WASHINGTON - The United States may have to close schools, restrict travel and ration scarce medications if a powerful new flu strain spurs a worldwide outbreak, according to federal plans for the next pandemic, obtained Wednesday by The Associated Press.
It will take months to brew a vaccine that works against the kind of super-flu that causes a pandemic, although government preparations include research to speed that production. The federal plans have been long-awaited by flu specialists, who say it’s only a matter of time before the next pandemic strikes and the nation is woefully unprepared. There have been three flu pandemics in the last century, the worst in 1918, when more than half a million Americans and 20 million people worldwide died. Concern is rising that the next pandemic could be triggered by the recurring bird flu in Asia, if it mutates in a way that lets it spread easily among people. “We’re all holding our breath,” Dr. Julie Gerberding, head of the Centers for Disease Control and Prevention, said in an interview Wednesday. About 36,000 Americans die from regular flu every winter. Pandemics strike when the easily mutable influenza virus shifts to a strain that people have never experienced before.
				New national response plan
				It’s impossible to predict the next pandemic’s toll, but a bad 
				one could kill up to 207,000 Americans, says the Pandemic 
				Influenza Response and Preparedness Plan.  Millions of sick 
				patients could swarm doctors’ offices and hospitals, says the 
				plan, which stresses that states and hospitals must figure out 
				now how they would free up hospital beds and perform triage. 

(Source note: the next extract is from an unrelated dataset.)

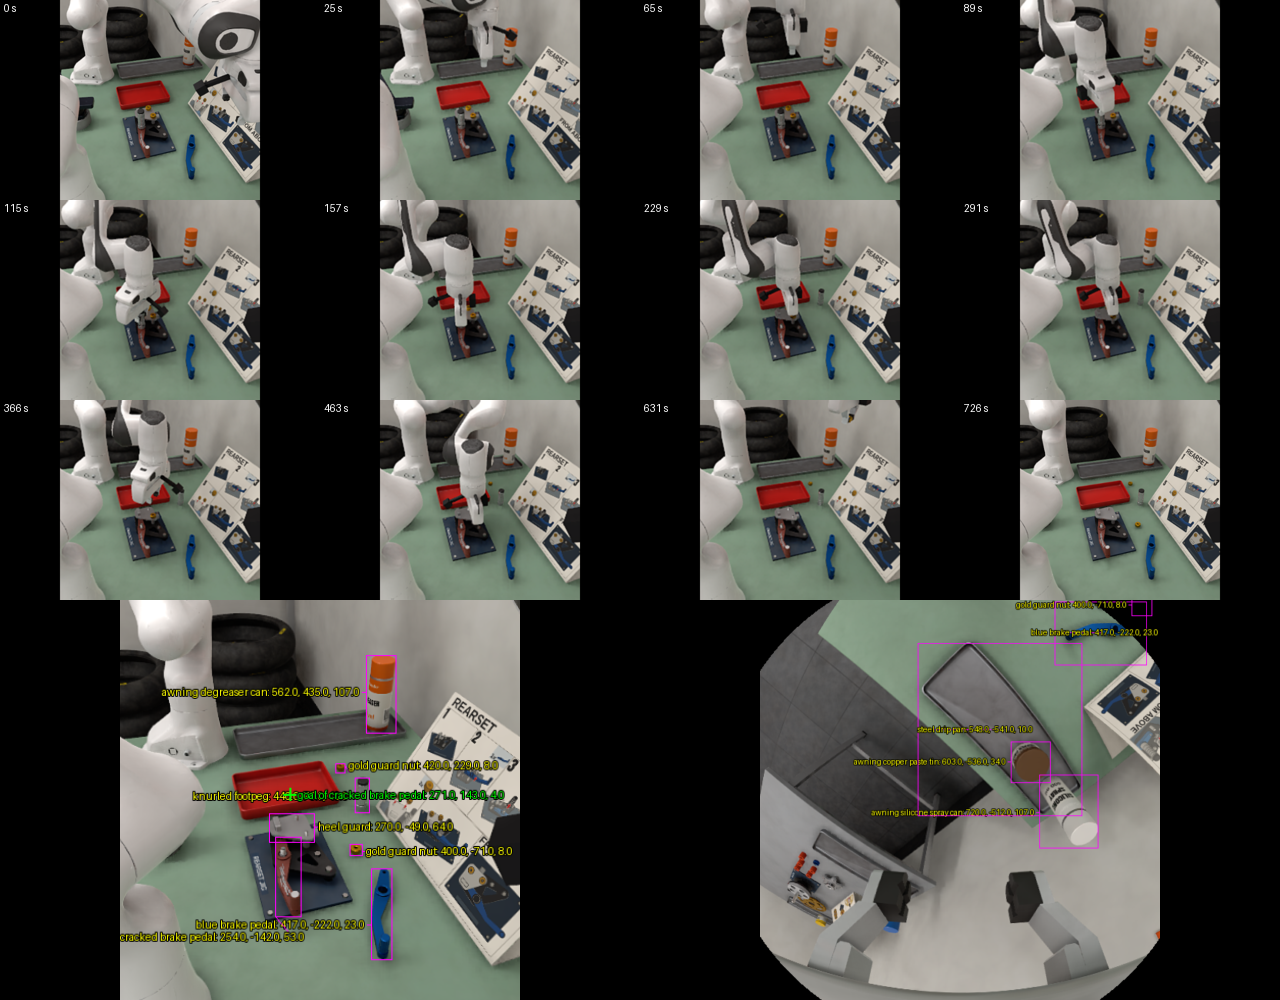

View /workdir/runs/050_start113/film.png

				There could also be an economic and social wallop from 
				disruption of transportation, commerce, even routine public 
				safety, warns the plan, to be released Thursday by the Health 
				and Human Services Department. Among its suggested preparations 
				to limit the spread of infection and care for the ill, the plan 
				stresses major federal research to create “seed strains” of 
				worrisome flu types as potential vaccine candidates. Such work 
				might shave a few months off the typical six to eight months it 
				now takes to brew a new flu vaccine, said Dr. Anthony Fauci, the 
				National Institutes of Health’s infectious disease chief. The 
				plan is a first draft, open for public comment through October. 
				Some big questions remain, including how to ration scarce 
				vaccines and anti-flu drugs during such a crisis. Doctors and 
				public safety workers may be just as important to treat early as 
				frail patients, the HHS plan notes. “This is a very sensitive 
				issue,” said Dr. William Schaffner of Vanderbilt University, who 
				advises the federal government on flu vaccine issues. “Should it 
				be like the Titanic — women and children first — or should it be 
				police and firefighters first? You can see the dilemmas.”
Other preparations are under way:
Depending on where a pandemic begins and how virulent it seems, the first protections probably will include travel restrictions, schools closures, restrictions on public gatherings and even quarantines to limit the spread of infection, Gerberding said. “Good, old-fashioned isolation and quarantine have a special role to play in any pandemic,” she said. “One of the things we have to do now, before we’re in the middle of this situation, is do our very best to make sure people understand what would be the first steps, why they’d be necessary and what they can do to minimize the disruption.”